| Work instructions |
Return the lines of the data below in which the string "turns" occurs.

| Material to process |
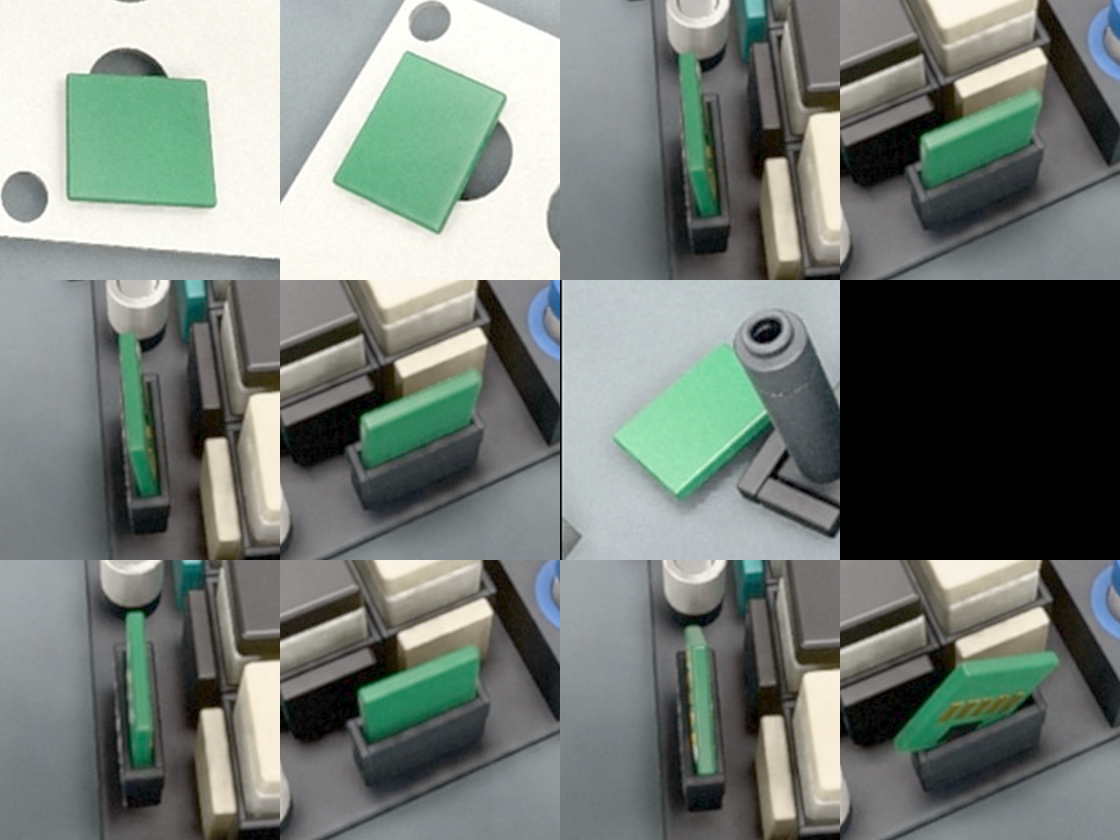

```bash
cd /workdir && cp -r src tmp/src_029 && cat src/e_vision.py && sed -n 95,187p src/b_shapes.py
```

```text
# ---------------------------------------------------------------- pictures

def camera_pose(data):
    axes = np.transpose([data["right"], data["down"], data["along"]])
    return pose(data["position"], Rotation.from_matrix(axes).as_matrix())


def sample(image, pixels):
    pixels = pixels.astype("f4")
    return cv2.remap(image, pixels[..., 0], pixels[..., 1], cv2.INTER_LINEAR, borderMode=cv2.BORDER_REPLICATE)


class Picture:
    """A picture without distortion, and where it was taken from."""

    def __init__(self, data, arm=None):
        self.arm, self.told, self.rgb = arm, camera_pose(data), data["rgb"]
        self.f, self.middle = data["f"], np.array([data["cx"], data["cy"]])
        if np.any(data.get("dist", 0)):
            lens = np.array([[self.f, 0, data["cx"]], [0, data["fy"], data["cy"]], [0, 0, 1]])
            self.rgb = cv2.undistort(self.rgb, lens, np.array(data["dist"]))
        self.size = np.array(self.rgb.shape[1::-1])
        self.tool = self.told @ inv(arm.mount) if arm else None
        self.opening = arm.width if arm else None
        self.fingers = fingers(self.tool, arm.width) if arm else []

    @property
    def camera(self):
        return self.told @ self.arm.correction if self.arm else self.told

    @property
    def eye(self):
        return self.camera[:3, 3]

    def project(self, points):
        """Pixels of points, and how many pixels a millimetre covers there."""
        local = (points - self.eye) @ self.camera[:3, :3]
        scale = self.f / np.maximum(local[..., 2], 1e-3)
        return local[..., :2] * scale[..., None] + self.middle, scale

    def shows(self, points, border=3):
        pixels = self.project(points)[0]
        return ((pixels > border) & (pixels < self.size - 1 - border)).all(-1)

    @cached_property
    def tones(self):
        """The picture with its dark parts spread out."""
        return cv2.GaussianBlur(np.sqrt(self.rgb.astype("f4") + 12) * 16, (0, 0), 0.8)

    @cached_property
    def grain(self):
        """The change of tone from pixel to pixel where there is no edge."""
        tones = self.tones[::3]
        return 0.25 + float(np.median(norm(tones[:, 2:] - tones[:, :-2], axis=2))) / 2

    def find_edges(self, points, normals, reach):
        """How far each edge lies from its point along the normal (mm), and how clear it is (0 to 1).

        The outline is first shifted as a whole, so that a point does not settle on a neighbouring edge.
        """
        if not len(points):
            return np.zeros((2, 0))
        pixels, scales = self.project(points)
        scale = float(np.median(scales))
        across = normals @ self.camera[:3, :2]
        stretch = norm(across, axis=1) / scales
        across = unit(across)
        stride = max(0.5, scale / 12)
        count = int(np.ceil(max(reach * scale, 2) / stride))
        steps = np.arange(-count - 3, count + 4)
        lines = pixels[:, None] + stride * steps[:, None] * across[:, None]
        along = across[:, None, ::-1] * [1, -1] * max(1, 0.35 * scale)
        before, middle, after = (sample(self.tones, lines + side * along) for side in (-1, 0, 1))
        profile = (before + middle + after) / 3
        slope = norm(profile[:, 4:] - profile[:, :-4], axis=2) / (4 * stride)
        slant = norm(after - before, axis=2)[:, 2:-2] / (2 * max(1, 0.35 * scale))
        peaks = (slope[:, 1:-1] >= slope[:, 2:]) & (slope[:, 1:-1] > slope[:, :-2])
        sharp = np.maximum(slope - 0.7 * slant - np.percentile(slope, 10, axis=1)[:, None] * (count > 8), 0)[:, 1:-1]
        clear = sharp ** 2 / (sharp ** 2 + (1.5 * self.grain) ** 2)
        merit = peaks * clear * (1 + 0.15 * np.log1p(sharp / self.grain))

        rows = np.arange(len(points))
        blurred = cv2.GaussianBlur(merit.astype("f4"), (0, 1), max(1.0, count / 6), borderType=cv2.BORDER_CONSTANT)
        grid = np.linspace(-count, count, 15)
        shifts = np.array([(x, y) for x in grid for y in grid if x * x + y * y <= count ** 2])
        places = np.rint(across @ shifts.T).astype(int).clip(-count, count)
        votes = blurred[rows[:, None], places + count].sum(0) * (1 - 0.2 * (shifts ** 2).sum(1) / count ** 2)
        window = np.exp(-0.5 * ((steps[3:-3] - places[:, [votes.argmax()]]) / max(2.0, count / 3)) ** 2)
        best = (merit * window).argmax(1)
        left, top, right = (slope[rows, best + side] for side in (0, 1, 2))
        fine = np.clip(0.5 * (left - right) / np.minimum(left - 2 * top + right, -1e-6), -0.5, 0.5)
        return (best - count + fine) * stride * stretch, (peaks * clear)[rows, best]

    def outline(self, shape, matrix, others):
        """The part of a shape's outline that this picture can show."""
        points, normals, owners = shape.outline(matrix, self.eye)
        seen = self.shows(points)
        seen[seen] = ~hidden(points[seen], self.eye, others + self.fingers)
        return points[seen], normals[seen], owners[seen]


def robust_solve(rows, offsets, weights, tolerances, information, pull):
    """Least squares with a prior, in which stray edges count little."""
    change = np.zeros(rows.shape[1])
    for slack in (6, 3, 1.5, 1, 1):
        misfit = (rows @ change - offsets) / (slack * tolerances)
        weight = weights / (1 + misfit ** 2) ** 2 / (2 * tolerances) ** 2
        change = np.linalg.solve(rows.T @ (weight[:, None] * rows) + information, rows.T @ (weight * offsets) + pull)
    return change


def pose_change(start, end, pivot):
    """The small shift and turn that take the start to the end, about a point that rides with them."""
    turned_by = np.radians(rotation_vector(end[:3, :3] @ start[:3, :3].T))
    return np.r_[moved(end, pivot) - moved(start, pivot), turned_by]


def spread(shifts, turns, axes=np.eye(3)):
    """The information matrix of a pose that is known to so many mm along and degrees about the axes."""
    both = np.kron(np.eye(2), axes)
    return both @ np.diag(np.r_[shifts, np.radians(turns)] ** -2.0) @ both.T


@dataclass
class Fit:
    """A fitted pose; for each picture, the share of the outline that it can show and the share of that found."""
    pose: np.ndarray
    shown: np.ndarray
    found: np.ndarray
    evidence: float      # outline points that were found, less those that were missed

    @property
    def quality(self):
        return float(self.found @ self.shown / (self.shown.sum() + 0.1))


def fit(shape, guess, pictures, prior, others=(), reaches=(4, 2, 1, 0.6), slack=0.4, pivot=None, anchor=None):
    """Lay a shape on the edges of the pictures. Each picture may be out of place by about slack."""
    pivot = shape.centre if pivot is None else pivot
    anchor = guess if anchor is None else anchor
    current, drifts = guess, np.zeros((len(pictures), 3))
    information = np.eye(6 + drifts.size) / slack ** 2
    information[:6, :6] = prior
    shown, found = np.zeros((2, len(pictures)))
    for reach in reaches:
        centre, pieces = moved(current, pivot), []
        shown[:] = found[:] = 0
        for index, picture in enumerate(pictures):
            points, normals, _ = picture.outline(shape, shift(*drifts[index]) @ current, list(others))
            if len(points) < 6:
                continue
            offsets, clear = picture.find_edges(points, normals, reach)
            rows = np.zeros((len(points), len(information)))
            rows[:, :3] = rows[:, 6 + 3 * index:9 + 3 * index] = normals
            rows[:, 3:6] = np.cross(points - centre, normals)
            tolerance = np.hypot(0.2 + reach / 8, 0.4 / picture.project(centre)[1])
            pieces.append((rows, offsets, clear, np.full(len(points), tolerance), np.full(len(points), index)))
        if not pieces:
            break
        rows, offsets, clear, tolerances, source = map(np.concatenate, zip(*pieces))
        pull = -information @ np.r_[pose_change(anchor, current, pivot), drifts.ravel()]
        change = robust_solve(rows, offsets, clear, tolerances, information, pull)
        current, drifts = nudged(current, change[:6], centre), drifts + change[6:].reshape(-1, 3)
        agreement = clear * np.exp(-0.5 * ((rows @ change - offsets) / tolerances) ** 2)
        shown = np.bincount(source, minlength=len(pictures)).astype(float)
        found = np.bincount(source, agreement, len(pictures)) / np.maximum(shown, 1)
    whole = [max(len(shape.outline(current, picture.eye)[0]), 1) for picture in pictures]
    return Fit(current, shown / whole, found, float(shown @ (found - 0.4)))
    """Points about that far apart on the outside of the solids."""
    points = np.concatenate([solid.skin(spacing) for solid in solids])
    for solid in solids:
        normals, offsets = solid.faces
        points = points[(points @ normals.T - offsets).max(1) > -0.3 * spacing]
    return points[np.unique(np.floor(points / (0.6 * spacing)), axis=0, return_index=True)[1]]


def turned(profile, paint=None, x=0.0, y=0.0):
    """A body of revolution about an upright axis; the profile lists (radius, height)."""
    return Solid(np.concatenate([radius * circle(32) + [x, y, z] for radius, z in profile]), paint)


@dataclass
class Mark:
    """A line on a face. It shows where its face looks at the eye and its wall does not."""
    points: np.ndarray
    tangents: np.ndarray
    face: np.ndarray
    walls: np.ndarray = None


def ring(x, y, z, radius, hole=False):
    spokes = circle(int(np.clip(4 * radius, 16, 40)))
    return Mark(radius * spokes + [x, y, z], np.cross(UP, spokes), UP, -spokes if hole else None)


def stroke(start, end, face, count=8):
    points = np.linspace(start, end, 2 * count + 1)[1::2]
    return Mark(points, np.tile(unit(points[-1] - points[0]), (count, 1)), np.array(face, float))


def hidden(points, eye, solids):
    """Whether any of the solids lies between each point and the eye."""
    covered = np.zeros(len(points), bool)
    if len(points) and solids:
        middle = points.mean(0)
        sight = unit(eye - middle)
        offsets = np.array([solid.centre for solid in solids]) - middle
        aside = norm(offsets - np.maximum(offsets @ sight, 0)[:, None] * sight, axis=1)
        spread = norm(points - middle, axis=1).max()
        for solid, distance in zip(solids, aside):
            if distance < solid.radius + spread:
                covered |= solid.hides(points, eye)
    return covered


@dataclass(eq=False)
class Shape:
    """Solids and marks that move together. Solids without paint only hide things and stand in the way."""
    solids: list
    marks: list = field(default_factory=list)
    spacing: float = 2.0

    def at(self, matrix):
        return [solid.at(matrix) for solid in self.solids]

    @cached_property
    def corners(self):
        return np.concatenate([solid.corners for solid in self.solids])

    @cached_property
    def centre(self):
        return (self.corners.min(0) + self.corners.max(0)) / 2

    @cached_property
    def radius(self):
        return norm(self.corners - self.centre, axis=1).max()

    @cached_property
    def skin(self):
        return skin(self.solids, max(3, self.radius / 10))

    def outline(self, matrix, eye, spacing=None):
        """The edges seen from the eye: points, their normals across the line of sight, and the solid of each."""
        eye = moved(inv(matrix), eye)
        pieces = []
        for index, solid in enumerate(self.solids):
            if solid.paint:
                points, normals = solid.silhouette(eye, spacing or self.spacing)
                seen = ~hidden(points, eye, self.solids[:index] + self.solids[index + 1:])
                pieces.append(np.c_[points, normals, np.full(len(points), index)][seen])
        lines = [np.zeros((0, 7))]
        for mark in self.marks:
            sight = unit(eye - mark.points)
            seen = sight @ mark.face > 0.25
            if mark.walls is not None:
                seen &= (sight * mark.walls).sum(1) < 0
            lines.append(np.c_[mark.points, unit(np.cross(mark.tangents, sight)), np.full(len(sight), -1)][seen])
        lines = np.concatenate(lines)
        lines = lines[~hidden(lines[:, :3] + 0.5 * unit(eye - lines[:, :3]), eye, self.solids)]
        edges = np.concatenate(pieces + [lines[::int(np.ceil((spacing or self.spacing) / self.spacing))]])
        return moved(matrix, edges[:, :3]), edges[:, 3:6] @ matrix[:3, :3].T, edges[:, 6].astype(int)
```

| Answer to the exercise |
def spread(shifts, turns, axes=np.eye(3)):
    return both @ np.diag(np.r_[shifts, np.radians(turns)] ** -2.0) @ both.T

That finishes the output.